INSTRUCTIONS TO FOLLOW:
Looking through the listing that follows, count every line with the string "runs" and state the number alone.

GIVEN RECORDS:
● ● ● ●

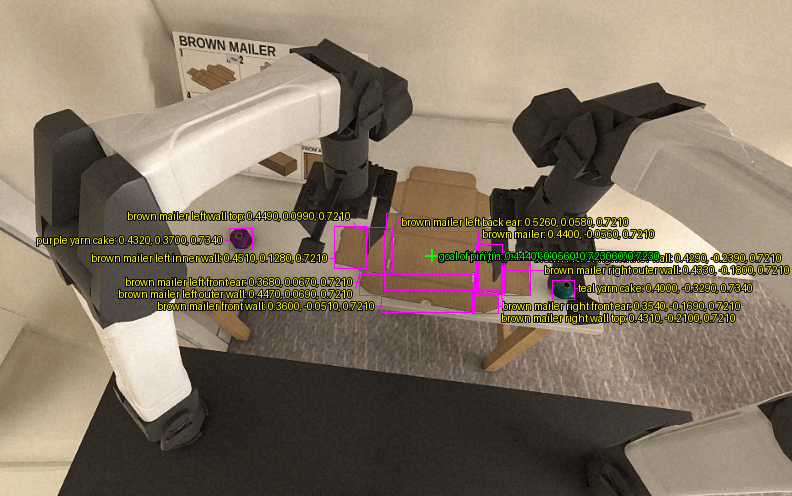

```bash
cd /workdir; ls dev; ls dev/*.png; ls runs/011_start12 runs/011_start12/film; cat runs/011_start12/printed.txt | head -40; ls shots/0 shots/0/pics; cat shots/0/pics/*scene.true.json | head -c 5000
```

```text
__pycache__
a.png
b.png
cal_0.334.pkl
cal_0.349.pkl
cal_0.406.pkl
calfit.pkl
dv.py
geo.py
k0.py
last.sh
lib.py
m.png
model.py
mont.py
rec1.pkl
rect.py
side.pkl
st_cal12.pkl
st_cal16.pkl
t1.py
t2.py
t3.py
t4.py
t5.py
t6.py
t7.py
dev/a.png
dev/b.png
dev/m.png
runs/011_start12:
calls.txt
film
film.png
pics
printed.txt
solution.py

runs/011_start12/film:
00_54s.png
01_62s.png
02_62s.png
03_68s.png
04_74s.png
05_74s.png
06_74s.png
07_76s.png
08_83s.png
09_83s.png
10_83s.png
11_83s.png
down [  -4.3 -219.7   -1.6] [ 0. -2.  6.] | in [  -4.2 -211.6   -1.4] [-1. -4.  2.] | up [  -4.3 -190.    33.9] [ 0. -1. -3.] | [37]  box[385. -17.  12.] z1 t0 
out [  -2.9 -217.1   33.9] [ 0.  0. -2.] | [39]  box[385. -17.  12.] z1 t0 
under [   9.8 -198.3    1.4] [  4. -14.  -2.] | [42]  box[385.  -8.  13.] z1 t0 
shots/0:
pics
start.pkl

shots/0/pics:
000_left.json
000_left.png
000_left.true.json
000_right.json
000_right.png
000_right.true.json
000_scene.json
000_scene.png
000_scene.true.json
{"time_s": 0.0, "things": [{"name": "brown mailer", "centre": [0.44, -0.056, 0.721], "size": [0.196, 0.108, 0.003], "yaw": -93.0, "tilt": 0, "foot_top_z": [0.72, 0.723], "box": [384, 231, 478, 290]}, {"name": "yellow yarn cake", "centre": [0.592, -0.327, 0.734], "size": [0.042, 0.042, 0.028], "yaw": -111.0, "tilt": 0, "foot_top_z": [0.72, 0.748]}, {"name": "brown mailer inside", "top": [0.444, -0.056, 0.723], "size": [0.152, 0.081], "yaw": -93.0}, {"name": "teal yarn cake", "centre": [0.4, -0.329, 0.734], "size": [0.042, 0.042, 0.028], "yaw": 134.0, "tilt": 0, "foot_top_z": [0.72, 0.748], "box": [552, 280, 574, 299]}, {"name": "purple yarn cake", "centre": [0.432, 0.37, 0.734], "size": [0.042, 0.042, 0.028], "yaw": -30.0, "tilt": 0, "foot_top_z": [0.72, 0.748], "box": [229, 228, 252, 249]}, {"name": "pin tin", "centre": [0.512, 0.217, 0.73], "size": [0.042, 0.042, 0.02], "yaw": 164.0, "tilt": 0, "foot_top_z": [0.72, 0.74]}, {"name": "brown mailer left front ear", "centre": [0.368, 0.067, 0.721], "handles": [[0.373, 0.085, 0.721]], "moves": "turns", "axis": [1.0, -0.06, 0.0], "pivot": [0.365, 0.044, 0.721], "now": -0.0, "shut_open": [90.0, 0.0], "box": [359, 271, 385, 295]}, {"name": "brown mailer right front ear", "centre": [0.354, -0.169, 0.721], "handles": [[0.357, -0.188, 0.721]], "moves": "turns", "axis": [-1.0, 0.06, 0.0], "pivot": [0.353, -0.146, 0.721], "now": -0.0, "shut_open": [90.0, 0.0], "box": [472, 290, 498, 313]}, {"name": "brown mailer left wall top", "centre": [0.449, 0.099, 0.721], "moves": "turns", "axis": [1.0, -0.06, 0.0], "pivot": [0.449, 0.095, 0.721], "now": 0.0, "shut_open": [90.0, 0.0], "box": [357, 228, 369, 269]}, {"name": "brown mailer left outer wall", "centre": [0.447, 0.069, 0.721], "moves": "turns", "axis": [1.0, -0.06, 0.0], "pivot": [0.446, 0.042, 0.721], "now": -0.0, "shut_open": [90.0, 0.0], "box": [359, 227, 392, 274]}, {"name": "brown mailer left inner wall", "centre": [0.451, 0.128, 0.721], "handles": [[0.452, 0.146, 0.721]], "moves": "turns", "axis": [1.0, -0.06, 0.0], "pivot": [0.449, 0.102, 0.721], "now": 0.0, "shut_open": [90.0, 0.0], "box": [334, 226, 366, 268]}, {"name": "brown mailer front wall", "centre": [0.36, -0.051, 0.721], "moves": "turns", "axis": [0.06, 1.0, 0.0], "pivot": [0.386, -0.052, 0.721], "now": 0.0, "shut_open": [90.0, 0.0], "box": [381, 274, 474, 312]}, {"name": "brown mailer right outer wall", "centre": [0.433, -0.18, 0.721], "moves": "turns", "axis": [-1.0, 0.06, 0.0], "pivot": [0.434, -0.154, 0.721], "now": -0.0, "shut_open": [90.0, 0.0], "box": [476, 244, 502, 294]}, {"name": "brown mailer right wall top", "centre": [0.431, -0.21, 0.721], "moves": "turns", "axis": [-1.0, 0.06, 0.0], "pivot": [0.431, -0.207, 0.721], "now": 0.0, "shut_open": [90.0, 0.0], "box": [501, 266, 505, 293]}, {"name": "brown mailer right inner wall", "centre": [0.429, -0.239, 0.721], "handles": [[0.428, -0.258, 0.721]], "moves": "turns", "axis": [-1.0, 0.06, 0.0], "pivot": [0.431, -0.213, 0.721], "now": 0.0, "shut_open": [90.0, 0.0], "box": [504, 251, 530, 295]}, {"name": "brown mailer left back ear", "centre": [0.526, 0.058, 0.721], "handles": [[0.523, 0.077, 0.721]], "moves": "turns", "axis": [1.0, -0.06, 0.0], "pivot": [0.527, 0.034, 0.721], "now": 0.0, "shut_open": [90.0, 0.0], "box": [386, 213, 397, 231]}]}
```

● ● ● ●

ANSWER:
3